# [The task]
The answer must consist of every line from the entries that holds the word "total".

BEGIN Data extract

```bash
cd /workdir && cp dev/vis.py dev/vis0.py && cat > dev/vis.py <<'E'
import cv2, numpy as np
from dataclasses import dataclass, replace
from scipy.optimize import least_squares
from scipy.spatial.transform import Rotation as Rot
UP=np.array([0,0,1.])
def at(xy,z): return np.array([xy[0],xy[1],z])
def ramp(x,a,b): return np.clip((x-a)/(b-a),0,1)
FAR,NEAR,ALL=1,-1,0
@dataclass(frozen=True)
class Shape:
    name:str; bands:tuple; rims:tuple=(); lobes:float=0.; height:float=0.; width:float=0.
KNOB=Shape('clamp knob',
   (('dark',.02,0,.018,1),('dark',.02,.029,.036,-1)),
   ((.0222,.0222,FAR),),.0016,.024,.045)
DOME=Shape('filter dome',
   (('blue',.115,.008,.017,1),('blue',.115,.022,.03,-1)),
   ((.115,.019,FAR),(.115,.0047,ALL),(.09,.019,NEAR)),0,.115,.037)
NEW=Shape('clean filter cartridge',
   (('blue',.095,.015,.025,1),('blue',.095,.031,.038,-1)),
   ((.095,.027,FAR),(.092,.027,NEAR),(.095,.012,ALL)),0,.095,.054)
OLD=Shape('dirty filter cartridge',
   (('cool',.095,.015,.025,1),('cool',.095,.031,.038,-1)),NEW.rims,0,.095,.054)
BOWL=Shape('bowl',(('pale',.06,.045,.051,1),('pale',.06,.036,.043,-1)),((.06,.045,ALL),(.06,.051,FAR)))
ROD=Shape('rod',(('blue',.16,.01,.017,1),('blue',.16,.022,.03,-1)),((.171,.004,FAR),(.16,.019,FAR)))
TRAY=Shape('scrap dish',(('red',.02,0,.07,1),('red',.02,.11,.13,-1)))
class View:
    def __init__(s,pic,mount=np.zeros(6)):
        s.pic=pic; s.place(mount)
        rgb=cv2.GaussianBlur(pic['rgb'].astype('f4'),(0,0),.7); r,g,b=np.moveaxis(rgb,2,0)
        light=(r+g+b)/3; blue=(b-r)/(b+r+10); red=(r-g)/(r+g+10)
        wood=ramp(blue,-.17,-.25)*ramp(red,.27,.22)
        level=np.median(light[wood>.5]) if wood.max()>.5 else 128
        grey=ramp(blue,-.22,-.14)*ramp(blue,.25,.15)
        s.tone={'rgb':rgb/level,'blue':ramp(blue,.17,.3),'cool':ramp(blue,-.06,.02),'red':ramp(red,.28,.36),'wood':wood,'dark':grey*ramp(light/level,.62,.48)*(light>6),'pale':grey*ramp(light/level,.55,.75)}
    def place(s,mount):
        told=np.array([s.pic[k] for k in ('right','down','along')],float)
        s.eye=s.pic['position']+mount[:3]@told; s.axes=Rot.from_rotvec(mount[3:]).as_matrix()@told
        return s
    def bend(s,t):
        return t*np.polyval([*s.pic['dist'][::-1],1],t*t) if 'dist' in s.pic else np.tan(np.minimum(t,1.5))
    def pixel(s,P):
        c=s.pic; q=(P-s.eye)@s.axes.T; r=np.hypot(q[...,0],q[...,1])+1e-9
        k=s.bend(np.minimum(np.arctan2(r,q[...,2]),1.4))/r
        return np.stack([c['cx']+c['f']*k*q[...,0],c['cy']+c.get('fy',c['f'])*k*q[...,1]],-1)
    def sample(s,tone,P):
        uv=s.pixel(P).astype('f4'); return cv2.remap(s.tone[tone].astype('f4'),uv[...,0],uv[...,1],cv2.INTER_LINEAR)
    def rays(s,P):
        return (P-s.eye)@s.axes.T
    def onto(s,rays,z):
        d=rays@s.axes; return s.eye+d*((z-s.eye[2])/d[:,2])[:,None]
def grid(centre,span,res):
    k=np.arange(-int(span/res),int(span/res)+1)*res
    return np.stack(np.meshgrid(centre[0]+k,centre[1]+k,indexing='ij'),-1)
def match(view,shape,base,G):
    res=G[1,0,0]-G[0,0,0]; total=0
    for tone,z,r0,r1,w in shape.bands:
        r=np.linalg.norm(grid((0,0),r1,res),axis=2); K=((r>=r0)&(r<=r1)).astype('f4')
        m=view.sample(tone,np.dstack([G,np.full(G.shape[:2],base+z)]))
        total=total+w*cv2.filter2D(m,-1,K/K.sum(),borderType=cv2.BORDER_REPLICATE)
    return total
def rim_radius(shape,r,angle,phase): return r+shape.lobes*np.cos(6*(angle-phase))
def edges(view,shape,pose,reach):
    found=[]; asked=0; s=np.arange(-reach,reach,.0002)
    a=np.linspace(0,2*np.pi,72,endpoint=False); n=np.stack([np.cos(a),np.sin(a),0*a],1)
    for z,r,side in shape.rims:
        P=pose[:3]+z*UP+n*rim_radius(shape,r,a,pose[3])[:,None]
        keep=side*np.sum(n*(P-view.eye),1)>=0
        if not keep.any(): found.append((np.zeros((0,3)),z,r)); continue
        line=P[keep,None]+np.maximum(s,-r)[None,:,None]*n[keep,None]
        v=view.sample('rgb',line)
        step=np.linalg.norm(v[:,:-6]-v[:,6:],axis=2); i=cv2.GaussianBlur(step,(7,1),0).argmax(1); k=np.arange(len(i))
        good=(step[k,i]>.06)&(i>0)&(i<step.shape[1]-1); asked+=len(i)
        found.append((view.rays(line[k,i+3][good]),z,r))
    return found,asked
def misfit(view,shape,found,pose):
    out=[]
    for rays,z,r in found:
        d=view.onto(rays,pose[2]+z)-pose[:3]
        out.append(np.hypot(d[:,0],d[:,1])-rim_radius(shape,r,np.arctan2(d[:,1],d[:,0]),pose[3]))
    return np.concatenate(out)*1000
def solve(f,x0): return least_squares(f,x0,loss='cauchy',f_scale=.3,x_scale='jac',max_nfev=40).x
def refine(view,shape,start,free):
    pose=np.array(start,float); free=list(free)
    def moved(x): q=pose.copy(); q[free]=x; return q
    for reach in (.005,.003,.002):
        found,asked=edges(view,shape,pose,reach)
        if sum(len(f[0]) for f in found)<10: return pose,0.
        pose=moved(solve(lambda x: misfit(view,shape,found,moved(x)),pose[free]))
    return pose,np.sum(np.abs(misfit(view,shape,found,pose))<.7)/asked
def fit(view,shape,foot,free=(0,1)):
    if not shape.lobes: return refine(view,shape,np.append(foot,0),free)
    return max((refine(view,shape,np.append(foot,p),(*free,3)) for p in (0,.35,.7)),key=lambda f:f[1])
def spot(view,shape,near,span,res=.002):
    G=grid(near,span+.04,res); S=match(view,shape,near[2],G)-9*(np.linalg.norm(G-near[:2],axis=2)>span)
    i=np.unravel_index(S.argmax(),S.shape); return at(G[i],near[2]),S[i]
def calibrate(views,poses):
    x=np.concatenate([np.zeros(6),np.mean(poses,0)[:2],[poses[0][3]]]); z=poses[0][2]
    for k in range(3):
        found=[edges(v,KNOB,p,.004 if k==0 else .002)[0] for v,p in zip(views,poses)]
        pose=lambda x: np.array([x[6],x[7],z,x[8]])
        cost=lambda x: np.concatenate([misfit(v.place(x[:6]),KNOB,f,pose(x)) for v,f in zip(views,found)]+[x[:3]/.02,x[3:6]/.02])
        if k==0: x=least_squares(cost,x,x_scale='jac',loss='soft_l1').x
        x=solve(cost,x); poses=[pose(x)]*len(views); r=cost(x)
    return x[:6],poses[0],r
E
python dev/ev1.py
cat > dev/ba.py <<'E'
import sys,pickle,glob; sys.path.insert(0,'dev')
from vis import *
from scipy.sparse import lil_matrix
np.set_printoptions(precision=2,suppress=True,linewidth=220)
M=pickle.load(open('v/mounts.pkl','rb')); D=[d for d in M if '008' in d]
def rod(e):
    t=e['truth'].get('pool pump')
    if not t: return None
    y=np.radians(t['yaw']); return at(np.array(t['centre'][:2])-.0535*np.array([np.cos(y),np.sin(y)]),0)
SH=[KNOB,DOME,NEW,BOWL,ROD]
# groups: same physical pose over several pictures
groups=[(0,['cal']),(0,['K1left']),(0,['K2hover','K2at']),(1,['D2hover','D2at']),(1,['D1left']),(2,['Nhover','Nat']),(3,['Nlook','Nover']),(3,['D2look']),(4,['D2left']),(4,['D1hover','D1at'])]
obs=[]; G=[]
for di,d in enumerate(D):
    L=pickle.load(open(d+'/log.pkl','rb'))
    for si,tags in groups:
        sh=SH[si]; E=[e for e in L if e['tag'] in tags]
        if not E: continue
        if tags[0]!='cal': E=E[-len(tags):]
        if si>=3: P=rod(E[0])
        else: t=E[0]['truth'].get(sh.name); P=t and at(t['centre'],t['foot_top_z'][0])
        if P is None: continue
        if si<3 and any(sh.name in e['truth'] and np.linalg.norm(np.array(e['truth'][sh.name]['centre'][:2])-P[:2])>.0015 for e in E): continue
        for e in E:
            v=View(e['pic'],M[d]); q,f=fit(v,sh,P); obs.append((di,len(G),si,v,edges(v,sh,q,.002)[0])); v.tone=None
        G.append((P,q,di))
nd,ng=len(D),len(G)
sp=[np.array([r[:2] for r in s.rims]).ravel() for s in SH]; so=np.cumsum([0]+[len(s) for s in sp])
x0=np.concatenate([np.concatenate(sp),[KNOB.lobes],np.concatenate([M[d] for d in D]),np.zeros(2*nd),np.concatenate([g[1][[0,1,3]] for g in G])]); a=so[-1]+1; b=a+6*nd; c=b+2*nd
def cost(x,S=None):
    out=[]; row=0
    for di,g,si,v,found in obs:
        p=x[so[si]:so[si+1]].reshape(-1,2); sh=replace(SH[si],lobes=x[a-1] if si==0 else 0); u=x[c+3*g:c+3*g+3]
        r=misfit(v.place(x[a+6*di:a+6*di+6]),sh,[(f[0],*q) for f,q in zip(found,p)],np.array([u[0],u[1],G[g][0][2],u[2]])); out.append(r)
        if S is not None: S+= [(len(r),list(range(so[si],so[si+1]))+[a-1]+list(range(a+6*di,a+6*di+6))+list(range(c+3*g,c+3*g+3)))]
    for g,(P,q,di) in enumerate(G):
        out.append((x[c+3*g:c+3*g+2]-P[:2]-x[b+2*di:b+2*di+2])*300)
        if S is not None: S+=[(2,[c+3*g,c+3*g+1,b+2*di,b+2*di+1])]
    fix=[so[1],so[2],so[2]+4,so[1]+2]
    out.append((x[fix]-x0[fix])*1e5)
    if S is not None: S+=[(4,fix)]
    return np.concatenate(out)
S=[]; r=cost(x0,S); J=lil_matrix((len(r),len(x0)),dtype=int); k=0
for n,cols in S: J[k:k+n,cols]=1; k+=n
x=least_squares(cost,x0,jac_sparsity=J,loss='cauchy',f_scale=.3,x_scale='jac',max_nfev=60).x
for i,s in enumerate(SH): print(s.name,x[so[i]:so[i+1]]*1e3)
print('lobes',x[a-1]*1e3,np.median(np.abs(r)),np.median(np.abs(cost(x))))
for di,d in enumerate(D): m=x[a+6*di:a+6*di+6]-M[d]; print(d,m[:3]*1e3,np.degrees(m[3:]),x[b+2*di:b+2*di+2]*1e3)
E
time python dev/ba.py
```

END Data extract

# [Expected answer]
    res=G[1,0,0]-G[0,0,0]; total=0
        total=total+w*cv2.filter2D(m,-1,K/K.sum(),borderType=cv2.BORDER_REPLICATE)
    return total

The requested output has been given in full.